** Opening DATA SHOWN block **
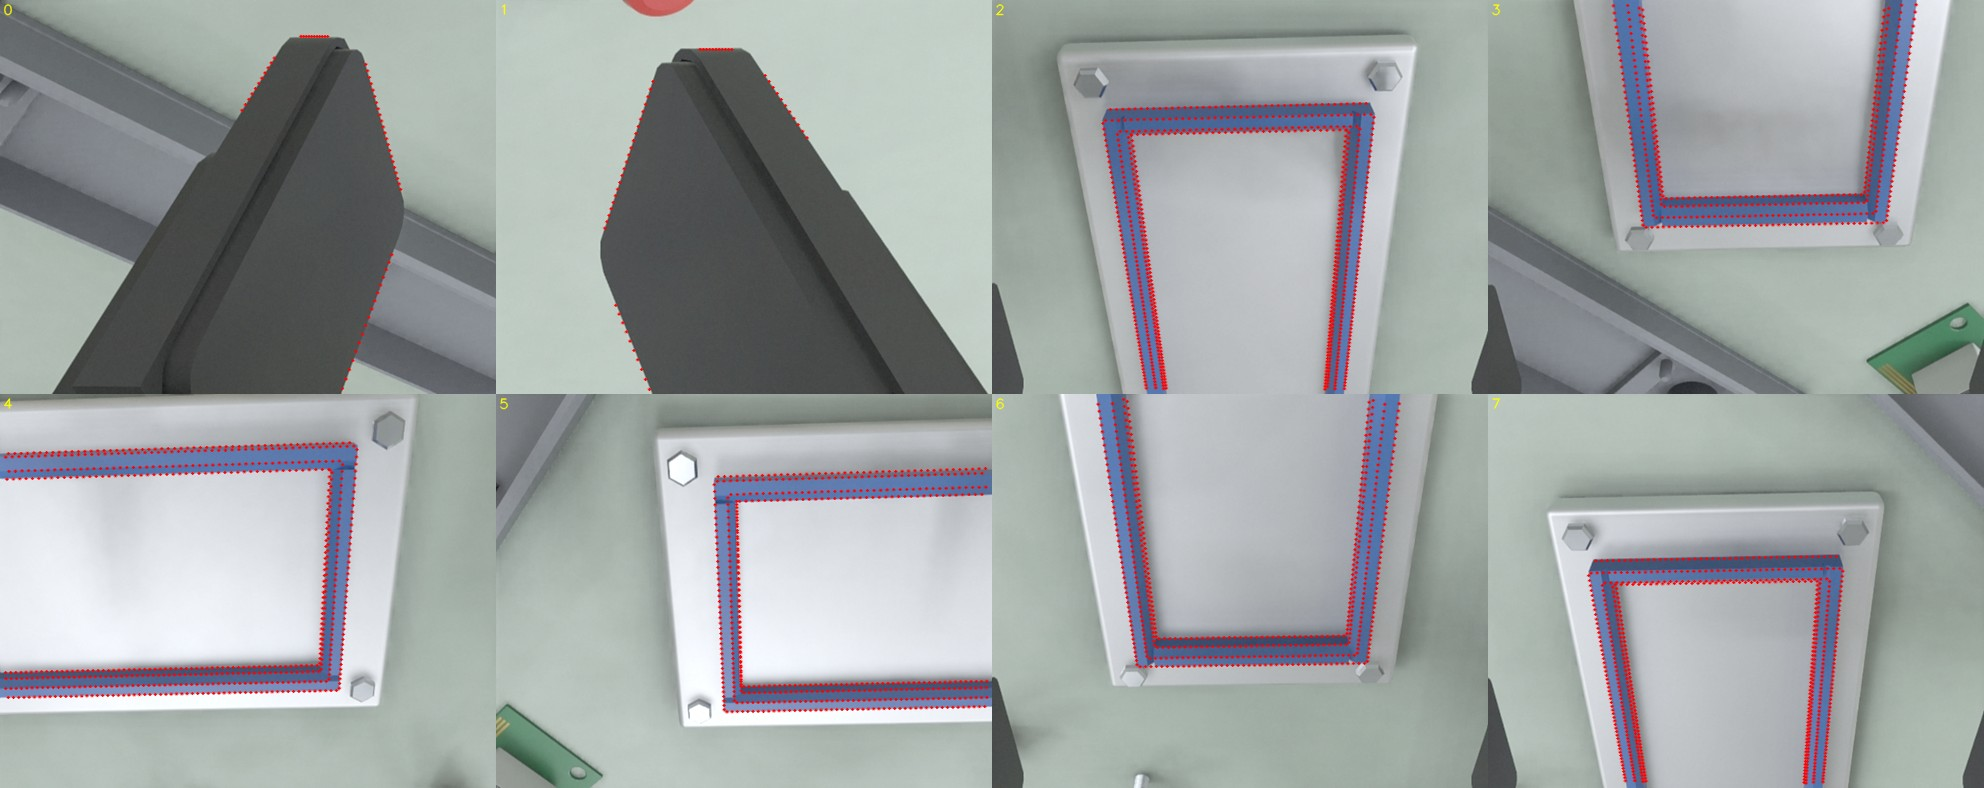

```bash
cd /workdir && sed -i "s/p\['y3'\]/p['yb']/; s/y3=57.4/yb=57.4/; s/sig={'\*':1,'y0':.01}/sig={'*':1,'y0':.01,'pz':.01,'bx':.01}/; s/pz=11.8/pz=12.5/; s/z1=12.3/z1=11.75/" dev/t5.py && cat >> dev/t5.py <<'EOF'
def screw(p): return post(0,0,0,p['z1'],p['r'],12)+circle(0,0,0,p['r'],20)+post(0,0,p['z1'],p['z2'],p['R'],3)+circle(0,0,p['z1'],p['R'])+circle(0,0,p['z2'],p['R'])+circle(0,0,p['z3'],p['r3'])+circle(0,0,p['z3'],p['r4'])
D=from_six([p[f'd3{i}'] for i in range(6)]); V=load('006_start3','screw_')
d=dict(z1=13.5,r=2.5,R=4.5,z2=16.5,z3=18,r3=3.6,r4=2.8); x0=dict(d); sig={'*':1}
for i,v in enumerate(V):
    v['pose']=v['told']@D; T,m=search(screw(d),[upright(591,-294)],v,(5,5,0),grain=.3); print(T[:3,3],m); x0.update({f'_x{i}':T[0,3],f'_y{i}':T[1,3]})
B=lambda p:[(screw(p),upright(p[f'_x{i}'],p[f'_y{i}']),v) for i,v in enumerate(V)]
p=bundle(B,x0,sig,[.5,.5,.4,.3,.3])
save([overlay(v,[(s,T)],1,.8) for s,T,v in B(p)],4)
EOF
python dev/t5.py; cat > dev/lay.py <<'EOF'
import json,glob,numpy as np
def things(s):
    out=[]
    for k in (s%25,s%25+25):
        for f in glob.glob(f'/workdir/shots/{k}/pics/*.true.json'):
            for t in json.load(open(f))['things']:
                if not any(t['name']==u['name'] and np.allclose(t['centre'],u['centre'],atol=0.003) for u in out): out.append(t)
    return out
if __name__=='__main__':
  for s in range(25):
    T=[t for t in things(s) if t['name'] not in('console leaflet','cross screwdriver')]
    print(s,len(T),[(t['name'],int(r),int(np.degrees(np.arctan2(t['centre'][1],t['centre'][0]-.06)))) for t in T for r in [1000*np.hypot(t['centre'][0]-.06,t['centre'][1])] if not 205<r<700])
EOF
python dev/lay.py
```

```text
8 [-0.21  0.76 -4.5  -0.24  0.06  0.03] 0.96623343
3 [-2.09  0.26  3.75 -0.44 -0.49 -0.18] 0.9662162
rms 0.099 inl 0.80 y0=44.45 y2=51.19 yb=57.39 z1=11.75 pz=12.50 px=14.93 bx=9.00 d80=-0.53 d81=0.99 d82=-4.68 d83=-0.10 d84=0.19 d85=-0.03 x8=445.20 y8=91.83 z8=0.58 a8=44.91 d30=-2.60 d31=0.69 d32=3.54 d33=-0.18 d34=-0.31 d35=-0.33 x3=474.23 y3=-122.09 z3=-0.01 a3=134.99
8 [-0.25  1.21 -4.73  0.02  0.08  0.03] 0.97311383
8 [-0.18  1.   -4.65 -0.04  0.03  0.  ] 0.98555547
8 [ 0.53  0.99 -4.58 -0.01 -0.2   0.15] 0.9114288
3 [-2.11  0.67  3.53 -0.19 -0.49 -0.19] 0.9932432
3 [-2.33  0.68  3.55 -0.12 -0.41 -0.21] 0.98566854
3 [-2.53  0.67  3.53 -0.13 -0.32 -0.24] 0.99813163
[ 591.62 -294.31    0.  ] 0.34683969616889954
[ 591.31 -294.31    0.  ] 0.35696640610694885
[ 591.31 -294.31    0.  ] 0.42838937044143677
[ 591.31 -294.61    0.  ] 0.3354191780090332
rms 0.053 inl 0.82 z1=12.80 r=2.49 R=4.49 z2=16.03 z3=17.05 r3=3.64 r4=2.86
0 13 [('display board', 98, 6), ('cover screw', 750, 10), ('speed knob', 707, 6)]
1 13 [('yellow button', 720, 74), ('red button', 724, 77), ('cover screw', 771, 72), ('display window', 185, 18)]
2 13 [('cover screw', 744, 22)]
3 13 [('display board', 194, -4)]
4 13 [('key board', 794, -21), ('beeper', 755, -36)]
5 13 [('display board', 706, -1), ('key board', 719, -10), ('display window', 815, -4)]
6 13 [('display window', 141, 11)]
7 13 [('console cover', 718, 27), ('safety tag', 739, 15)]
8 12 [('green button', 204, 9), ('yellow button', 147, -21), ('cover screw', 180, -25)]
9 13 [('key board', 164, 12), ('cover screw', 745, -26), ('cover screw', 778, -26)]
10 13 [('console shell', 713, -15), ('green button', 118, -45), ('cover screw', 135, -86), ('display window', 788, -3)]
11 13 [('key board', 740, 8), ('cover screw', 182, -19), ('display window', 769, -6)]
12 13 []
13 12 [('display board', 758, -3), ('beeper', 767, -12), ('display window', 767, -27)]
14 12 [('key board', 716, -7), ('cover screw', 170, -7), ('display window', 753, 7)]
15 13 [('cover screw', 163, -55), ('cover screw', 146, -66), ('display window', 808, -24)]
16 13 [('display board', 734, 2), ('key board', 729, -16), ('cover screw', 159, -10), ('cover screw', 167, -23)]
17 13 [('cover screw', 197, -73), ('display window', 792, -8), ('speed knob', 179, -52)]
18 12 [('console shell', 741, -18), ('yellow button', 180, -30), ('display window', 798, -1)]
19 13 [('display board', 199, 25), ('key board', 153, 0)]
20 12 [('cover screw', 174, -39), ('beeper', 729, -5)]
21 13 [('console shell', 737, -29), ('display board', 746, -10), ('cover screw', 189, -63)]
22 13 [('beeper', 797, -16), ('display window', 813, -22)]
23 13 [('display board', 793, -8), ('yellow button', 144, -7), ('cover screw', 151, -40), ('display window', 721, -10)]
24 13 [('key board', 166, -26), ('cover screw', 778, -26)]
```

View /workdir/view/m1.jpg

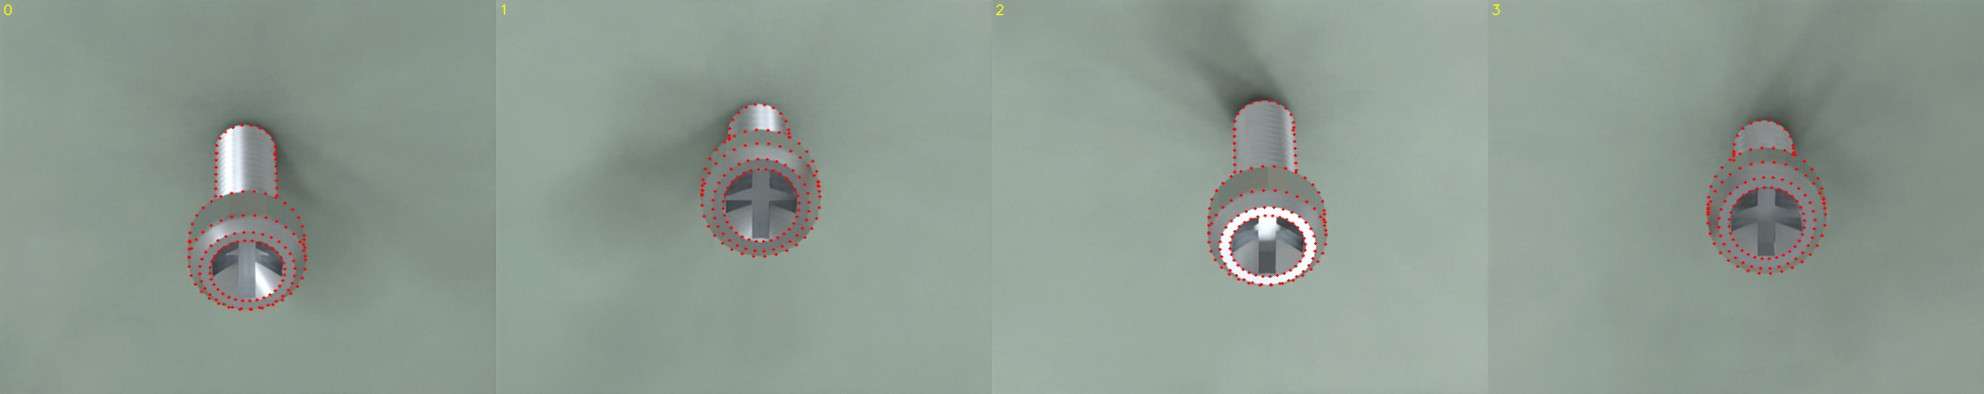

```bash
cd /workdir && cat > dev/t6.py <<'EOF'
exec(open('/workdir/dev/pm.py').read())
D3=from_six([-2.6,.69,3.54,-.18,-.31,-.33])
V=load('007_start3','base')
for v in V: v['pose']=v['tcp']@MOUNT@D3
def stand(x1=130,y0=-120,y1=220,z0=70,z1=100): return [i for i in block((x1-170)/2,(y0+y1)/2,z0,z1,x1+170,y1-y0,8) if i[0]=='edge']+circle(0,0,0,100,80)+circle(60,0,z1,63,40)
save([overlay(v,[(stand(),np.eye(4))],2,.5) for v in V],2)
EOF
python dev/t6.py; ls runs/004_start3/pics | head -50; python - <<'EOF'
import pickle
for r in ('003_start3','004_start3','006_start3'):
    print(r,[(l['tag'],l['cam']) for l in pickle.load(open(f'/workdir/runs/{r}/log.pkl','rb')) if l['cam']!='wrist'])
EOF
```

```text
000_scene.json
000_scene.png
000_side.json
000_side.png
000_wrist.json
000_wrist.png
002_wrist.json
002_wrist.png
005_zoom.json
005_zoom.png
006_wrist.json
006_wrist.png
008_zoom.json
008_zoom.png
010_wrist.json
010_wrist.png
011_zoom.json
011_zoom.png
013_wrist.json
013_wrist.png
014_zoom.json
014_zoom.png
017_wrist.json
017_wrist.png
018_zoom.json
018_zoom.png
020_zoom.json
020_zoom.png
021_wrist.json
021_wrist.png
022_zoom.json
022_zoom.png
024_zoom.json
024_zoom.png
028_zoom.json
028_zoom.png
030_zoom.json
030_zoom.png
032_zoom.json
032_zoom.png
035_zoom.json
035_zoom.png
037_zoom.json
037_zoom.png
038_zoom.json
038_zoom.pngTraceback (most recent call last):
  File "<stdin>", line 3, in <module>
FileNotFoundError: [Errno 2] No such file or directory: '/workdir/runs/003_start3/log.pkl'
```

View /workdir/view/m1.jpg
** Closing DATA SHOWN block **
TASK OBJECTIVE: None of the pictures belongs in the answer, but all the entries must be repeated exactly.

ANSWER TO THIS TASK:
```bash
cd /workdir && sed -i "s/p\['y3'\]/p['yb']/; s/y3=57.4/yb=57.4/; s/sig={'\*':1,'y0':.01}/sig={'*':1,'y0':.01,'pz':.01,'bx':.01}/; s/pz=11.8/pz=12.5/; s/z1=12.3/z1=11.75/" dev/t5.py && cat >> dev/t5.py <<'EOF'
def screw(p): return post(0,0,0,p['z1'],p['r'],12)+circle(0,0,0,p['r'],20)+post(0,0,p['z1'],p['z2'],p['R'],3)+circle(0,0,p['z1'],p['R'])+circle(0,0,p['z2'],p['R'])+circle(0,0,p['z3'],p['r3'])+circle(0,0,p['z3'],p['r4'])
D=from_six([p[f'd3{i}'] for i in range(6)]); V=load('006_start3','screw_')
d=dict(z1=13.5,r=2.5,R=4.5,z2=16.5,z3=18,r3=3.6,r4=2.8); x0=dict(d); sig={'*':1}
for i,v in enumerate(V):
    v['pose']=v['told']@D; T,m=search(screw(d),[upright(591,-294)],v,(5,5,0),grain=.3); print(T[:3,3],m); x0.update({f'_x{i}':T[0,3],f'_y{i}':T[1,3]})
B=lambda p:[(screw(p),upright(p[f'_x{i}'],p[f'_y{i}']),v) for i,v in enumerate(V)]
p=bundle(B,x0,sig,[.5,.5,.4,.3,.3])
save([overlay(v,[(s,T)],1,.8) for s,T,v in B(p)],4)
EOF
python dev/t5.py; cat > dev/lay.py <<'EOF'
import json,glob,numpy as np
def things(s):
    out=[]
    for k in (s%25,s%25+25):
        for f in glob.glob(f'/workdir/shots/{k}/pics/*.true.json'):
            for t in json.load(open(f))['things']:
                if not any(t['name']==u['name'] and np.allclose(t['centre'],u['centre'],atol=0.003) for u in out): out.append(t)
    return out
if __name__=='__main__':
  for s in range(25):
    T=[t for t in things(s) if t['name'] not in('console leaflet','cross screwdriver')]
    print(s,len(T),[(t['name'],int(r),int(np.degrees(np.arctan2(t['centre'][1],t['centre'][0]-.06)))) for t in T for r in [1000*np.hypot(t['centre'][0]-.06,t['centre'][1])] if not 205<r<700])
EOF
python dev/lay.py
```

```text
8 [-0.21  0.76 -4.5  -0.24  0.06  0.03] 0.96623343
3 [-2.09  0.26  3.75 -0.44 -0.49 -0.18] 0.9662162
rms 0.099 inl 0.80 y0=44.45 y2=51.19 yb=57.39 z1=11.75 pz=12.50 px=14.93 bx=9.00 d80=-0.53 d81=0.99 d82=-4.68 d83=-0.10 d84=0.19 d85=-0.03 x8=445.20 y8=91.83 z8=0.58 a8=44.91 d30=-2.60 d31=0.69 d32=3.54 d33=-0.18 d34=-0.31 d35=-0.33 x3=474.23 y3=-122.09 z3=-0.01 a3=134.99
8 [-0.25  1.21 -4.73  0.02  0.08  0.03] 0.97311383
8 [-0.18  1.   -4.65 -0.04  0.03  0.  ] 0.98555547
8 [ 0.53  0.99 -4.58 -0.01 -0.2   0.15] 0.9114288
3 [-2.11  0.67  3.53 -0.19 -0.49 -0.19] 0.9932432
3 [-2.33  0.68  3.55 -0.12 -0.41 -0.21] 0.98566854
3 [-2.53  0.67  3.53 -0.13 -0.32 -0.24] 0.99813163
[ 591.62 -294.31    0.  ] 0.34683969616889954
[ 591.31 -294.31    0.  ] 0.35696640610694885
[ 591.31 -294.31    0.  ] 0.42838937044143677
[ 591.31 -294.61    0.  ] 0.3354191780090332
rms 0.053 inl 0.82 z1=12.80 r=2.49 R=4.49 z2=16.03 z3=17.05 r3=3.64 r4=2.86
0 13 [('display board', 98, 6), ('cover screw', 750, 10), ('speed knob', 707, 6)]
1 13 [('yellow button', 720, 74), ('red button', 724, 77), ('cover screw', 771, 72), ('display window', 185, 18)]
2 13 [('cover screw', 744, 22)]
3 13 [('display board', 194, -4)]
4 13 [('key board', 794, -21), ('beeper', 755, -36)]
5 13 [('display board', 706, -1), ('key board', 719, -10), ('display window', 815, -4)]
6 13 [('display window', 141, 11)]
7 13 [('console cover', 718, 27), ('safety tag', 739, 15)]
8 12 [('green button', 204, 9), ('yellow button', 147, -21), ('cover screw', 180, -25)]
9 13 [('key board', 164, 12), ('cover screw', 745, -26), ('cover screw', 778, -26)]
10 13 [('console shell', 713, -15), ('green button', 118, -45), ('cover screw', 135, -86), ('display window', 788, -3)]
11 13 [('key board', 740, 8), ('cover screw', 182, -19), ('display window', 769, -6)]
12 13 []
13 12 [('display board', 758, -3), ('beeper', 767, -12), ('display window', 767, -27)]
14 12 [('key board', 716, -7), ('cover screw', 170, -7), ('display window', 753, 7)]
15 13 [('cover screw', 163, -55), ('cover screw', 146, -66), ('display window', 808, -24)]
16 13 [('display board', 734, 2), ('key board', 729, -16), ('cover screw', 159, -10), ('cover screw', 167, -23)]
17 13 [('cover screw', 197, -73), ('display window', 792, -8), ('speed knob', 179, -52)]
18 12 [('console shell', 741, -18), ('yellow button', 180, -30), ('display window', 798, -1)]
19 13 [('display board', 199, 25), ('key board', 153, 0)]
20 12 [('cover screw', 174, -39), ('beeper', 729, -5)]
21 13 [('console shell', 737, -29), ('display board', 746, -10), ('cover screw', 189, -63)]
22 13 [('beeper', 797, -16), ('display window', 813, -22)]
23 13 [('display board', 793, -8), ('yellow button', 144, -7), ('cover screw', 151, -40), ('display window', 721, -10)]
24 13 [('key board', 166, -26), ('cover screw', 778, -26)]
```

View /workdir/view/m1.jpg


```bash
cd /workdir && cat > dev/t6.py <<'EOF'
exec(open('/workdir/dev/pm.py').read())
D3=from_six([-2.6,.69,3.54,-.18,-.31,-.33])
V=load('007_start3','base')
for v in V: v['pose']=v['tcp']@MOUNT@D3
def stand(x1=130,y0=-120,y1=220,z0=70,z1=100): return [i for i in block((x1-170)/2,(y0+y1)/2,z0,z1,x1+170,y1-y0,8) if i[0]=='edge']+circle(0,0,0,100,80)+circle(60,0,z1,63,40)
save([overlay(v,[(stand(),np.eye(4))],2,.5) for v in V],2)
EOF
python dev/t6.py; ls runs/004_start3/pics | head -50; python - <<'EOF'
import pickle
for r in ('003_start3','004_start3','006_start3'):
    print(r,[(l['tag'],l['cam']) for l in pickle.load(open(f'/workdir/runs/{r}/log.pkl','rb')) if l['cam']!='wrist'])
EOF
```

```text
000_scene.json
000_scene.png
000_side.json
000_side.png
000_wrist.json
000_wrist.png
002_wrist.json
002_wrist.png
005_zoom.json
005_zoom.png
006_wrist.json
006_wrist.png
008_zoom.json
008_zoom.png
010_wrist.json
010_wrist.png
011_zoom.json
011_zoom.png
013_wrist.json
013_wrist.png
014_zoom.json
014_zoom.png
017_wrist.json
017_wrist.png
018_zoom.json
018_zoom.png
020_zoom.json
020_zoom.png
021_wrist.json
021_wrist.png
022_zoom.json
022_zoom.png
024_zoom.json
024_zoom.png
028_zoom.json
028_zoom.png
030_zoom.json
030_zoom.png
032_zoom.json
032_zoom.png
035_zoom.json
035_zoom.png
037_zoom.json
037_zoom.png
038_zoom.json
038_zoom.pngTraceback (most recent call last):
  File "<stdin>", line 3, in <module>
FileNotFoundError: [Errno 2] No such file or directory: '/workdir/runs/003_start3/log.pkl'
```

View /workdir/view/m1.jpg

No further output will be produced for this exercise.